Orwell’s eyes went wide. When Grump held up a royal edict written in his own crabby handwriting, that said, ‘Yooltime is cansuled until I get MY wall.  Grump Res,’ followed by the royal seal of Washuptown, his blood ran cold.

This would not go over or down well with the citizens. Never in the history of the kingdom had the holiday been tampered with. He did not know how the people would react.

“Don’t you think that’s bit extreme, sire?”

“Of course not. My people love me. You’ll see. I’m having the population summoned this very afternoon in the forecourt of the palace, where I will announce my great plans. You and your parliamentarian colleagues will be there.”

Orwell shuddered and swallowed hard. He had no choice. He would have to be there, but he had a sinking feeling that bad things were about to happen.

Worse, he thought, the simpleton misspelled ‘Yuletime’ and ‘cancel.’ The people will forgive him the second, as most of them probably can’t spell it either, but as for the first . . . well, that was sacrilege. Oh yes, he thought, bad things are about to happen.

 

3

.

Just before the midday meal hour—not, in Orwell’s opinion a good time to assemble people to listen to a speech, even if the speech was for good news, which this one was not to be—most of Washuptown’s population had assembled in the castle’s forecourt. There were puzzled looks on many faces as people wondered why their new king wanted to speak with them. Some smiled, for they figured, if it was important enough for the king to call the whole kingdom together for it, it would be a great thing to participate in. Orwell and his fellow parliamentarians, though, were most definitely not happy to be there, for they knew that when the king announced his grand plan, there was no telling how the people might react—Orwell had shared Grump’s plan with the others, and it’s safe to say that each and every one of them was quaking in his boots.

After making the people wait for half an hour—Grump had read somewhere that this was a sign of royalty, and showed his importance—Grump appeared on the balcony, beaming down at the crowd and waving his hands. Somewhat nearsighted, he didn’t notice the frowns on some of the faces in the crowd. Not everyone was happy at being made to stand so long in the hot sun, and be force to miss the midday meal.

Grump waited until the murmuring, which he interpreted as murmuring of affection for his royal self, to die down, and then he held up his proclamation, and began explaining why he was doing it.

As those in the front rows read the proclamation, stopping on Yooltime, and being shocked and passing this bit of heresy on to those behind them, the murmuring took up again.
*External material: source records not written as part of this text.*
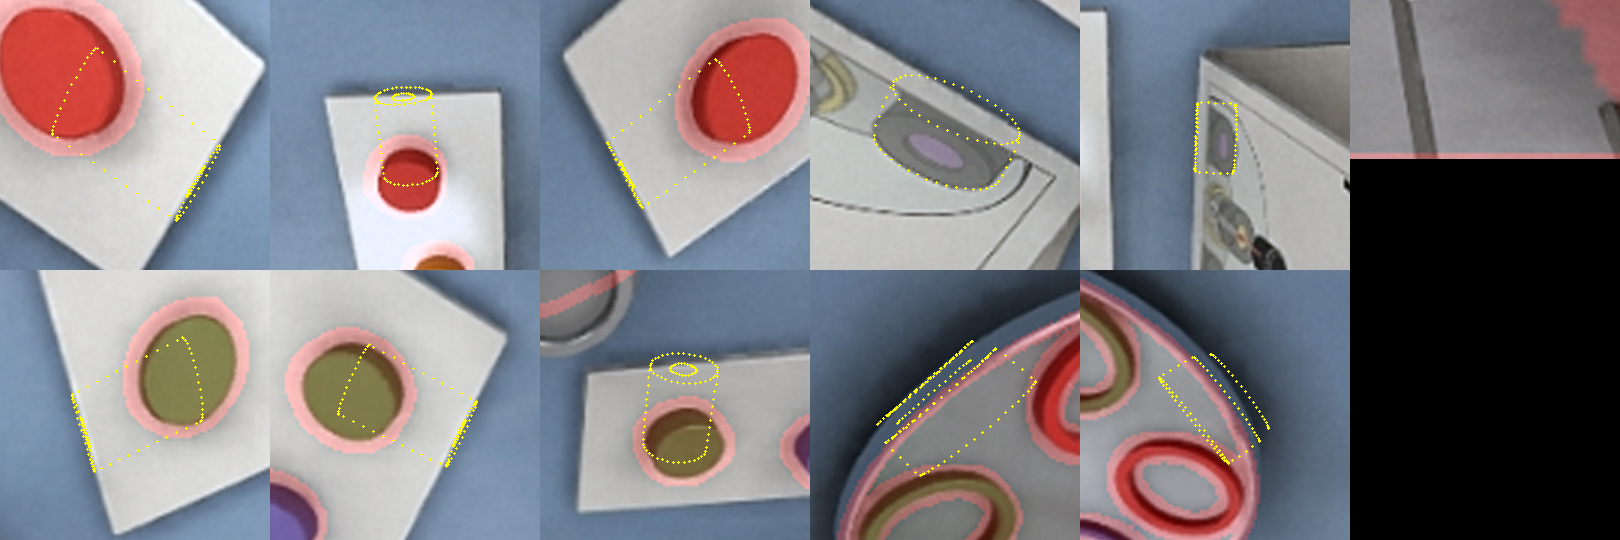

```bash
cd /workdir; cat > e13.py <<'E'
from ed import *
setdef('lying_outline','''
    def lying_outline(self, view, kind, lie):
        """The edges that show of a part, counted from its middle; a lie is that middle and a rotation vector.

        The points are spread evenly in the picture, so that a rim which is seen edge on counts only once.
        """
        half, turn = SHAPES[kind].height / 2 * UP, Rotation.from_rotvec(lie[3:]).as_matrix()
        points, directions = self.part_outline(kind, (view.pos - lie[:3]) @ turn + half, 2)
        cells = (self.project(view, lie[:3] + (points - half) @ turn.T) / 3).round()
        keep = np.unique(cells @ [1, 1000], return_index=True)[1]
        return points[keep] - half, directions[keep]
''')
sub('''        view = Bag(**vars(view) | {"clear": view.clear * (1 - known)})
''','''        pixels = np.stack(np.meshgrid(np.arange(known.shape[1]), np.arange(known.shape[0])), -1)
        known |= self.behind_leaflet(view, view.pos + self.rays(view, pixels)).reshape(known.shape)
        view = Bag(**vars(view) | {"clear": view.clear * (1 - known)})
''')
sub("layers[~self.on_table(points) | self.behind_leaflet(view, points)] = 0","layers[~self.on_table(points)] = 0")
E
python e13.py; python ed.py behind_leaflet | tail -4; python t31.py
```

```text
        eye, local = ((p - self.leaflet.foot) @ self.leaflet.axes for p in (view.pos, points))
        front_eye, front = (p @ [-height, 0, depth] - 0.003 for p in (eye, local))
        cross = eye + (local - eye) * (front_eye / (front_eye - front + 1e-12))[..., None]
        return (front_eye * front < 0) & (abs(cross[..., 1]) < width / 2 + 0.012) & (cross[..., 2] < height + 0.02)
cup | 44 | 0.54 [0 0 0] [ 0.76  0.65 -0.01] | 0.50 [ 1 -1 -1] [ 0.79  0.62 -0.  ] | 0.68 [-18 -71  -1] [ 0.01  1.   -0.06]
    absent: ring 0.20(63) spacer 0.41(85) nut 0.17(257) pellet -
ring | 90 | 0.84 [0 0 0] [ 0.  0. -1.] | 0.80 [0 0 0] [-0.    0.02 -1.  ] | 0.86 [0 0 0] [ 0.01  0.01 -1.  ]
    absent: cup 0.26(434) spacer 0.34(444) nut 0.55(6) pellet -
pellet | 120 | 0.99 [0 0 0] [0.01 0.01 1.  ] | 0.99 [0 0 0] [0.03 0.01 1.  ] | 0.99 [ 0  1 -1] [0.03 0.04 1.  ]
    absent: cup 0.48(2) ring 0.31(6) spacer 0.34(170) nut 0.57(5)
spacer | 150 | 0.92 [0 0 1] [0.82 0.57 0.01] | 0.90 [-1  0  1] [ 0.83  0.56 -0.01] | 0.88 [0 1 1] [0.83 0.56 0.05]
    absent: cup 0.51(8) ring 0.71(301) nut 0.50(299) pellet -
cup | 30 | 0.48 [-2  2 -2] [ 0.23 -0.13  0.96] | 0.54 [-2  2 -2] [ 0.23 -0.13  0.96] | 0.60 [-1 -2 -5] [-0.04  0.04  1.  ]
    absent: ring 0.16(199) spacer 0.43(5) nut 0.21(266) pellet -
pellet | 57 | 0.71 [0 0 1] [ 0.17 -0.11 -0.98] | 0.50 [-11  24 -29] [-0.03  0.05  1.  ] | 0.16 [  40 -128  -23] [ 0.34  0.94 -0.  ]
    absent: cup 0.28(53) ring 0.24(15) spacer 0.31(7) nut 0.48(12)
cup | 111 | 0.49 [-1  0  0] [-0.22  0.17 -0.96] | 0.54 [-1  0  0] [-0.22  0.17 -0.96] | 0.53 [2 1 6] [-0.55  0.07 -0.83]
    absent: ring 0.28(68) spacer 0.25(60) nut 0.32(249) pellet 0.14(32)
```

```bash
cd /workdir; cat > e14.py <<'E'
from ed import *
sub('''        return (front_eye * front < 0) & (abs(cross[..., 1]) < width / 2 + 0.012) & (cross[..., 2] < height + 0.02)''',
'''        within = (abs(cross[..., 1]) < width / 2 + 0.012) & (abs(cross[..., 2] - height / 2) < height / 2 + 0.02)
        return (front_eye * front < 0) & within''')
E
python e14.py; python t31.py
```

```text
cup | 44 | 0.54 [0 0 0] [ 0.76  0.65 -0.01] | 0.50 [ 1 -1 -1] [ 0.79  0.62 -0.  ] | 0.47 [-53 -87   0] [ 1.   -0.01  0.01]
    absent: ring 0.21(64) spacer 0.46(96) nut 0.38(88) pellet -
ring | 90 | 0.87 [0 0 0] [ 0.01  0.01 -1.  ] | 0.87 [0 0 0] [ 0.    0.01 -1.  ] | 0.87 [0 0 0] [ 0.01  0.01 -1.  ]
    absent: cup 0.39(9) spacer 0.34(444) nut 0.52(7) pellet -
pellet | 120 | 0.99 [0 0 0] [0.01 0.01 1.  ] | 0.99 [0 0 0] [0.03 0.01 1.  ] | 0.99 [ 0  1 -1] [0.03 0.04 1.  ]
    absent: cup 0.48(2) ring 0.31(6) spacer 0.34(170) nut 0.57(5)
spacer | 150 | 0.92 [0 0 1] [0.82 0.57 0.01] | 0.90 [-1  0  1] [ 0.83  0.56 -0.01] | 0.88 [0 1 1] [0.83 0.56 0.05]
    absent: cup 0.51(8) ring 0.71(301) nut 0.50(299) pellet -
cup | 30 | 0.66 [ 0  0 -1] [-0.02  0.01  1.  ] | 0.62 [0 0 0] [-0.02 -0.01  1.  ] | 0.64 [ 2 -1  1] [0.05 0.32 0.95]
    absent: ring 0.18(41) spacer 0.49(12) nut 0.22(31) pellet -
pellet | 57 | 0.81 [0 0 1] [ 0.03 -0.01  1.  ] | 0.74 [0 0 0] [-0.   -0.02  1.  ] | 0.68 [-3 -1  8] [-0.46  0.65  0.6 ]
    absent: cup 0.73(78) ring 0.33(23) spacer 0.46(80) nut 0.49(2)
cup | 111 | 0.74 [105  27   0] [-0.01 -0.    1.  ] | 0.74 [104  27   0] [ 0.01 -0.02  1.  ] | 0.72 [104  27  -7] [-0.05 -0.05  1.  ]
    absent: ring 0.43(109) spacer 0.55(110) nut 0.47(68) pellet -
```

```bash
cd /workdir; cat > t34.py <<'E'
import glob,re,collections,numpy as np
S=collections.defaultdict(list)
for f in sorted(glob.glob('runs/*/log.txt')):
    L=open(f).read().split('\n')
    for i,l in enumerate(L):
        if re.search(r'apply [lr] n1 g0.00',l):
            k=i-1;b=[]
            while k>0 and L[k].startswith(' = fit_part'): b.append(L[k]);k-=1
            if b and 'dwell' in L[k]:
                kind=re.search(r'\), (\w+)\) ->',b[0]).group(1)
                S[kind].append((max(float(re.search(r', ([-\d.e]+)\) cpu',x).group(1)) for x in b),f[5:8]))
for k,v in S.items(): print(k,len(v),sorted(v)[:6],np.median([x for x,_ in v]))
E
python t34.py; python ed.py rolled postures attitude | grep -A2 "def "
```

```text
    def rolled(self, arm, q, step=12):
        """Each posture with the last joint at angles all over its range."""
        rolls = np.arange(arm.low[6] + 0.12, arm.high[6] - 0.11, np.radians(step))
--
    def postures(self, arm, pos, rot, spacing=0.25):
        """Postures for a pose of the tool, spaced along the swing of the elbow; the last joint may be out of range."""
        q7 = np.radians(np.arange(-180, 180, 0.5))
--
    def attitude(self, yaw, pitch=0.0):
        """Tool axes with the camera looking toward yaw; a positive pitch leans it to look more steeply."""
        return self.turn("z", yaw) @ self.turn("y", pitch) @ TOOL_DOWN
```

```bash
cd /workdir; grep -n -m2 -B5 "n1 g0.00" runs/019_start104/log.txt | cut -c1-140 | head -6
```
Thus, only the guards on the balcony heard the part about government workers not getting paid for six months. The sergeant of the guard sent one of the guards to carry that message through the castle.

Orwell’s colleagues gasped when they realized that parliamentarians’ salaries were included in the things Grump was not going to pay.

The crowd didn’t hear Grump’s call for free volunteer labor to build his wall. They were so steamed that the king butchered the name of their most sacred holiday, they’d stopped listening to his speech, and were talking among themselves.

It was only the rising volume of his voice that caught their attention.

“Citizens of Washuptown, what say you to my proposal?”

 

4.

 

There was a moment of stunned silence.

Then, from the middle of the crowd, someone shouted, “Off with his head!”

“No, no,” someone else shouted. “That’s too good for him. Let’s boil him alive.”

Grump could not believe at first what he was hearing. This couldn’t be happening. The people loved him, they would not be turning on him like this. Something was amiss. He turned and looked at Orwell.

“What are they saying, Orwell? Why are they not happy?”

The pudgy parliamentarian bowed, keeping his eyes averted from the confused king.

“They are angry, your majesty. I warned you that it would be a mistake to muck with Yuletime.”

“But they should be happy that I’m bringing security and safety to the kingdom. When I made speeches about it before I won the crown, they cheered wildly. Why have they changed?”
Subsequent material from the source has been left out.